A runnable, more elaborate version of this NDJSON pipeline lives in example-ndjson.js (parses arbitrary structured logs from stdin, filters by level, pretty-prints to stdout, summarises on stderr).

Default export (legacy)

The default export is transform with .obj and .ctor attached for back-compatibility:

import through2 from 'through2'

through2(fn)        // === transform(fn)
through2.obj(fn)    // === objectTransform(fn)
through2.ctor(fn)   // === transformer(fn)

Web Streams (from 'through2/web')

import { transform } from 'through2/web'

transform() (web)

transform([transformFn][, flushFn]) -> TransformStream

Returns a TransformStream. The classic-style function takes (chunk, controller) and uses controller.enqueue(). Async and async-generator forms work the same as in the Node-style streams entry.

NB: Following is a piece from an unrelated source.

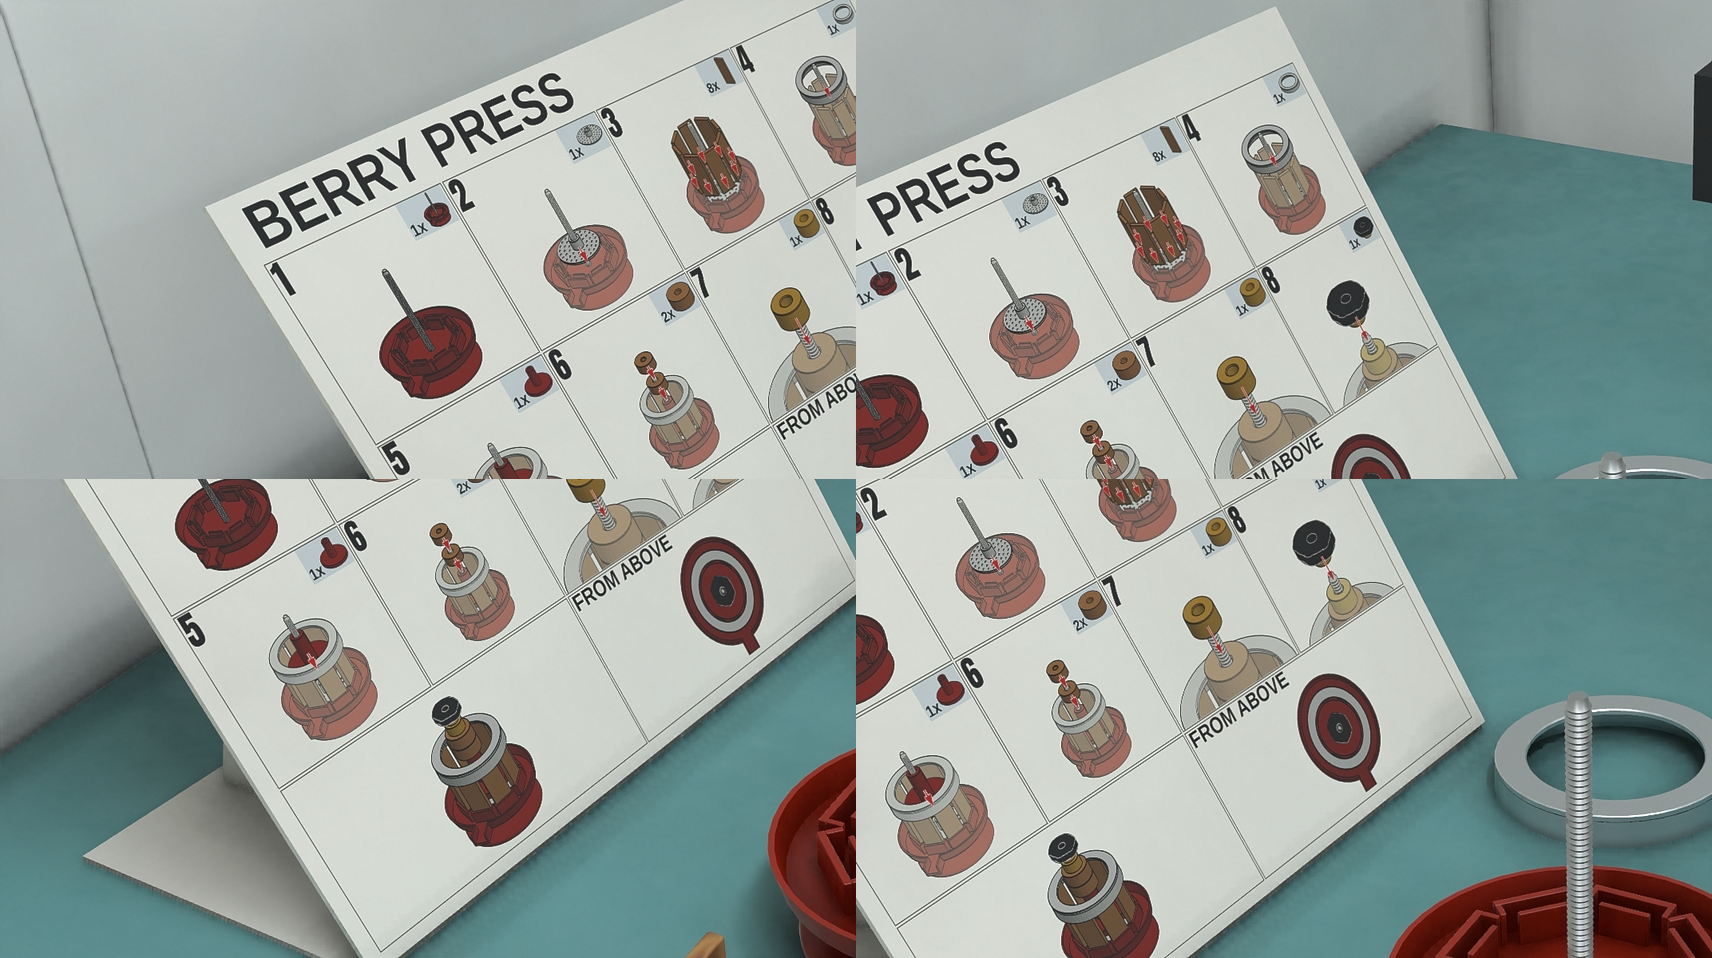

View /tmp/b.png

// 1-to-many fan-out (controller form, stateless)
const tagged = transform((chunk, controller) => {
  controller.enqueue({ kind: 'raw', value: chunk })
  controller.enqueue({ kind: 'upper', value: chunk.toString().toUpperCase() })
})

// Splitter: cross-chunk state is needed (a line can span chunks). The async
// generator form lets the buffer be a local variable; the classic controller
// form would need closure state plus a flush handler.
const splitter = transform(async function * (source) {
  let buf = ''
  for await (const chunk of source) {
    buf += chunk.toString()
    const lines = buf.split('\n')
    buf = lines.pop()
    for (const line of lines) yield line
  }
  if (buf) yield buf
})

// Async (1-to-1) with flush
const withTrailer = transform(
  async (chunk) => chunk.toString().toUpperCase(),
  (controller) => controller.enqueue('END')
)

// Pipe a fetch response through a transform
await response.body
  .pipeThrough(transform(async (chunk) => chunk))
  .pipeTo(destinationWritableStream)

Implementation notes

At the time of writing, Chromium hasn't shipped the cleanup hook that TransformStream would use to tear down an in-flight async generator on cancel. Without a workaround, calling reader.cancel() on a browser-side pipeline would leave your async function * suspended and its finally block would never run. The web entry handles this for you:

  • Backpressure works in both directions through pipeThrough.
  • Cancelling the consumer or aborting the producer cleans up your generator (its finally runs) and errors the other side.
  • Same behaviour in browsers, Node.js, Deno, Bun, and Cloudflare Workers.

One thing to note: transform(asyncGenFn) returns a { readable, writable } pair rather than a TransformStream instance. pipeThrough and pipeTo accept it identically.